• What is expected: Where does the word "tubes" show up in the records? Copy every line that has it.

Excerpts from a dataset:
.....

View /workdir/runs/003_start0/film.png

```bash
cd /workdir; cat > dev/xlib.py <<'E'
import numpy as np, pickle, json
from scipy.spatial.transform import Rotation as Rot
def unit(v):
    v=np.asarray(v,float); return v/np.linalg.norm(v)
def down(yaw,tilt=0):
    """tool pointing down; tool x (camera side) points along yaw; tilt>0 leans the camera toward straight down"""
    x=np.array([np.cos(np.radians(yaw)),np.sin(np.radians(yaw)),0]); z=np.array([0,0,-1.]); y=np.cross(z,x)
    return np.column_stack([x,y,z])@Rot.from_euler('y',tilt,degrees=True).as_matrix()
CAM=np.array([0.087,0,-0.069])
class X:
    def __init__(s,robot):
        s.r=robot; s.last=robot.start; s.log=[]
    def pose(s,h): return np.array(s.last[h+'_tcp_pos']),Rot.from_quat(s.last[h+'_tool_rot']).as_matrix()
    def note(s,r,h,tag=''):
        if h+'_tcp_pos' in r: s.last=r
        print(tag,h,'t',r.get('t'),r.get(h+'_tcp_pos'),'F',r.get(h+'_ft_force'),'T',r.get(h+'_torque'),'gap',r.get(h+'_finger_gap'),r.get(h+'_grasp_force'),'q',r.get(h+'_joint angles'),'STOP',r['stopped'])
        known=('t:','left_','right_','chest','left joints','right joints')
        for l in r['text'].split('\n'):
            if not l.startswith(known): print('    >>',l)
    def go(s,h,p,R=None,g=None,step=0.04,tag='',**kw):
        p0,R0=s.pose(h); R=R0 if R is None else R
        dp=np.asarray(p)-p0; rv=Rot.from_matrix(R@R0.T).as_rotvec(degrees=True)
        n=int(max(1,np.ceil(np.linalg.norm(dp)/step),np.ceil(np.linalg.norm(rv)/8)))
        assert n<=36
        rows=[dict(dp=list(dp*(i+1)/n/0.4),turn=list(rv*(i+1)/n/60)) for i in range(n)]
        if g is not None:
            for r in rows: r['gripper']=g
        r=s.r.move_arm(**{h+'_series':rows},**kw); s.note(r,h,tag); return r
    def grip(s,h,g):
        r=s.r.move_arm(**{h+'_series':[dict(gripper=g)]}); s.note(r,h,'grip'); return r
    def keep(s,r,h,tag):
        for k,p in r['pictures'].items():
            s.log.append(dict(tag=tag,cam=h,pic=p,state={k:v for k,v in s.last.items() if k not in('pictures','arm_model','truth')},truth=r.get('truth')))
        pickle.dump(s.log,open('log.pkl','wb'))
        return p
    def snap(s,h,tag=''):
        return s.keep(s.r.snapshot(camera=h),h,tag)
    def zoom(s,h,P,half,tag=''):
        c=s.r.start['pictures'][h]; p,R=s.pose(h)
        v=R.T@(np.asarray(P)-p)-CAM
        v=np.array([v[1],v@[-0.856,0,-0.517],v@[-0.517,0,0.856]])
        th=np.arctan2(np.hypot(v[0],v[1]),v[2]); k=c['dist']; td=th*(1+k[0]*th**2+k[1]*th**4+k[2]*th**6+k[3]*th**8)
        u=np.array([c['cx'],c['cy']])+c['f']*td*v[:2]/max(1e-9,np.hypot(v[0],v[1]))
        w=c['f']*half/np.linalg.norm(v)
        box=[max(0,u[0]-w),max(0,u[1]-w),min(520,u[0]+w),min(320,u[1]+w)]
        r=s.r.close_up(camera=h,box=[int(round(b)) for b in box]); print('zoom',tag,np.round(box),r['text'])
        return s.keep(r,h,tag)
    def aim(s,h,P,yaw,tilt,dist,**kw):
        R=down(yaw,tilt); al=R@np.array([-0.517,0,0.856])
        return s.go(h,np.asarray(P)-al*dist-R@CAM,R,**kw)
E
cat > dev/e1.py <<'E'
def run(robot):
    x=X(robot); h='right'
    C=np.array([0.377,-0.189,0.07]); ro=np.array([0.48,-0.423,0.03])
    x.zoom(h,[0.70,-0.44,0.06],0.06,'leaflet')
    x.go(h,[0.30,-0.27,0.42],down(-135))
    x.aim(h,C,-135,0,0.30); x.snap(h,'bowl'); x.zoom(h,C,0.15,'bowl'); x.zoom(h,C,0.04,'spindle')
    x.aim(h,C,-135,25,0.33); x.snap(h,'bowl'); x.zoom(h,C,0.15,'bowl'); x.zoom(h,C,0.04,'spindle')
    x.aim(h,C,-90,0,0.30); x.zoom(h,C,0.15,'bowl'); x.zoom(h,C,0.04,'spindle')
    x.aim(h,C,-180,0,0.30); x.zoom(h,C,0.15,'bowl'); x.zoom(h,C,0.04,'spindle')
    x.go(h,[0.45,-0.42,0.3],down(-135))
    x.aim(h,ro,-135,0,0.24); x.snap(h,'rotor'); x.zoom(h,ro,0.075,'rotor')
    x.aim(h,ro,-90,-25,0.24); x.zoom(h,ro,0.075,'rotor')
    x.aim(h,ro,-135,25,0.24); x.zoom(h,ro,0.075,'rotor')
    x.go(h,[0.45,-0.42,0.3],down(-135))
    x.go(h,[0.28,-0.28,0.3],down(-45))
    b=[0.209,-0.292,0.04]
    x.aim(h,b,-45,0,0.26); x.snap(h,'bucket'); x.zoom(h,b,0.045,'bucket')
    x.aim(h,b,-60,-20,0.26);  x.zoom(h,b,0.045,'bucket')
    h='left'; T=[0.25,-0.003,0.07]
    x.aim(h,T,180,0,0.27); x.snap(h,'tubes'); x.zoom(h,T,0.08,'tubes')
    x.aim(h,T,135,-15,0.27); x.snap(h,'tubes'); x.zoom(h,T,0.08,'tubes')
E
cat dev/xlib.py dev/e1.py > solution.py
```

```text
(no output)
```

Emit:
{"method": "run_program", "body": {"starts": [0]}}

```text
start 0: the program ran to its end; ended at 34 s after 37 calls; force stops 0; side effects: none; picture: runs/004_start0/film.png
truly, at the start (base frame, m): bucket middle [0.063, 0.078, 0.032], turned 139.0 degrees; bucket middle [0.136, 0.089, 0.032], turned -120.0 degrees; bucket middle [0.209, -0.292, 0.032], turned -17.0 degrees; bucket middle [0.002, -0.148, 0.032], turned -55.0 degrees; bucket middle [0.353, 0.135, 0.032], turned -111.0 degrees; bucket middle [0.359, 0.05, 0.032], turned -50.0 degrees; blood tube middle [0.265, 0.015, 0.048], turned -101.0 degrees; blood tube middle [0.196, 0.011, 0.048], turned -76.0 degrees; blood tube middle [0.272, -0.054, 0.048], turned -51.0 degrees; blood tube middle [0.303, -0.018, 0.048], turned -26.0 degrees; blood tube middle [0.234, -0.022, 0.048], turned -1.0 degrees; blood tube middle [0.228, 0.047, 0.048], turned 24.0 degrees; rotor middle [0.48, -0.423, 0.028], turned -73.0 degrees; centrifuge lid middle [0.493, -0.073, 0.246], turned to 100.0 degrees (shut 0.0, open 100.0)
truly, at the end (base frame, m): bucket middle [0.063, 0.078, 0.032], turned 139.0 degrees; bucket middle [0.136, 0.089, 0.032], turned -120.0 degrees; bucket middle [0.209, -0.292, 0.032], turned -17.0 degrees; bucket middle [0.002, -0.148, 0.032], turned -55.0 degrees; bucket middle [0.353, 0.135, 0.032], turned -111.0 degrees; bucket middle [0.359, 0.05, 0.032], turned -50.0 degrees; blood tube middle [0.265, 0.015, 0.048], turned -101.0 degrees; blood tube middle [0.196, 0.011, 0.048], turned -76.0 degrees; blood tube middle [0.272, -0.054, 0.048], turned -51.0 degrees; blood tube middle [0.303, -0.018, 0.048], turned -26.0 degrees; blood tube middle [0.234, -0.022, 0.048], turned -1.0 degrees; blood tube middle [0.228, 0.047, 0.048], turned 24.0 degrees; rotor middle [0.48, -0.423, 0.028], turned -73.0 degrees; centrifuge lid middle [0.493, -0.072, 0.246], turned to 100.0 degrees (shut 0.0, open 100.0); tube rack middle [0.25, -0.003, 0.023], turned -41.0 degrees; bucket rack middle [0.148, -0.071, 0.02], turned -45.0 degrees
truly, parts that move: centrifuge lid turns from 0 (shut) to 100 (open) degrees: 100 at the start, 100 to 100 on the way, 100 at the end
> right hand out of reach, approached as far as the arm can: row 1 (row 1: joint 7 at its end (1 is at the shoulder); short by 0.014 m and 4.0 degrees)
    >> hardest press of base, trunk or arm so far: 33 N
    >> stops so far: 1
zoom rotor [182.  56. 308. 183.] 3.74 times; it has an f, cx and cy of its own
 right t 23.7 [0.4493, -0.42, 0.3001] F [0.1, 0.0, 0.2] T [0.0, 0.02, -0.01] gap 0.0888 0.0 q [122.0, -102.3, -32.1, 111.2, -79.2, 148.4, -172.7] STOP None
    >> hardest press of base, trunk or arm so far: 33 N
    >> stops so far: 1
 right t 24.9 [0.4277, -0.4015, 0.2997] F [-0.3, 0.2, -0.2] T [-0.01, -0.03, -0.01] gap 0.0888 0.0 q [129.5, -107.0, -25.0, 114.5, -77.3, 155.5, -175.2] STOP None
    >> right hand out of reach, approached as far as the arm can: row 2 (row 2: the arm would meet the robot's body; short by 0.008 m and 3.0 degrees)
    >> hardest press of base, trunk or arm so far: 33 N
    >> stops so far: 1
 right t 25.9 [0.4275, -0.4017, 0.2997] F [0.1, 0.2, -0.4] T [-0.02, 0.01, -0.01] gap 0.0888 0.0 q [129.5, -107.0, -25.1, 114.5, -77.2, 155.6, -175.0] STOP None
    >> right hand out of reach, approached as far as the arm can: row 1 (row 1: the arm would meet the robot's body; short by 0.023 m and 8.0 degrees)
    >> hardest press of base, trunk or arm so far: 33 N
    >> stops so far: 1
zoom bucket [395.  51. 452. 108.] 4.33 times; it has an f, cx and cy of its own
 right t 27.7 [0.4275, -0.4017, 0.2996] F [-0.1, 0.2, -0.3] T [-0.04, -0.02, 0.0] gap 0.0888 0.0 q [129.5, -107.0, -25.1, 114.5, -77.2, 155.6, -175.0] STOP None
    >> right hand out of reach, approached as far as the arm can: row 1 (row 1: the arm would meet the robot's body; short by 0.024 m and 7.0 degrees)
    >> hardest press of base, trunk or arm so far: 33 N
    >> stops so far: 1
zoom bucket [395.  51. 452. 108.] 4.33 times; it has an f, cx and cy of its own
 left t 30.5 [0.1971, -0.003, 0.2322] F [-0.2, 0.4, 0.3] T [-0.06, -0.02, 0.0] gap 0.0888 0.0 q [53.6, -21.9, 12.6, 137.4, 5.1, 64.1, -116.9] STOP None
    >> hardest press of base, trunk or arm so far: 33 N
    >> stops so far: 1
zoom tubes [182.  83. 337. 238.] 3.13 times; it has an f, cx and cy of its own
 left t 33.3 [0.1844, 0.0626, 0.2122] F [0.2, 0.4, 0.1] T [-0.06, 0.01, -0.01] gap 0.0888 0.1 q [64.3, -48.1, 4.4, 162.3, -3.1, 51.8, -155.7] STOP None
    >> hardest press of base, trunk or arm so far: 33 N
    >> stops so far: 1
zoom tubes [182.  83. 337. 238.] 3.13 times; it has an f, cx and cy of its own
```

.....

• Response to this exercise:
    x.aim(h,T,180,0,0.27); x.snap(h,'tubes'); x.zoom(h,T,0.08,'tubes')
    x.aim(h,T,135,-15,0.27); x.snap(h,'tubes'); x.zoom(h,T,0.08,'tubes')
zoom tubes [182.  83. 337. 238.] 3.13 times; it has an f, cx and cy of its own
zoom tubes [182.  83. 337. 238.] 3.13 times; it has an f, cx and cy of its own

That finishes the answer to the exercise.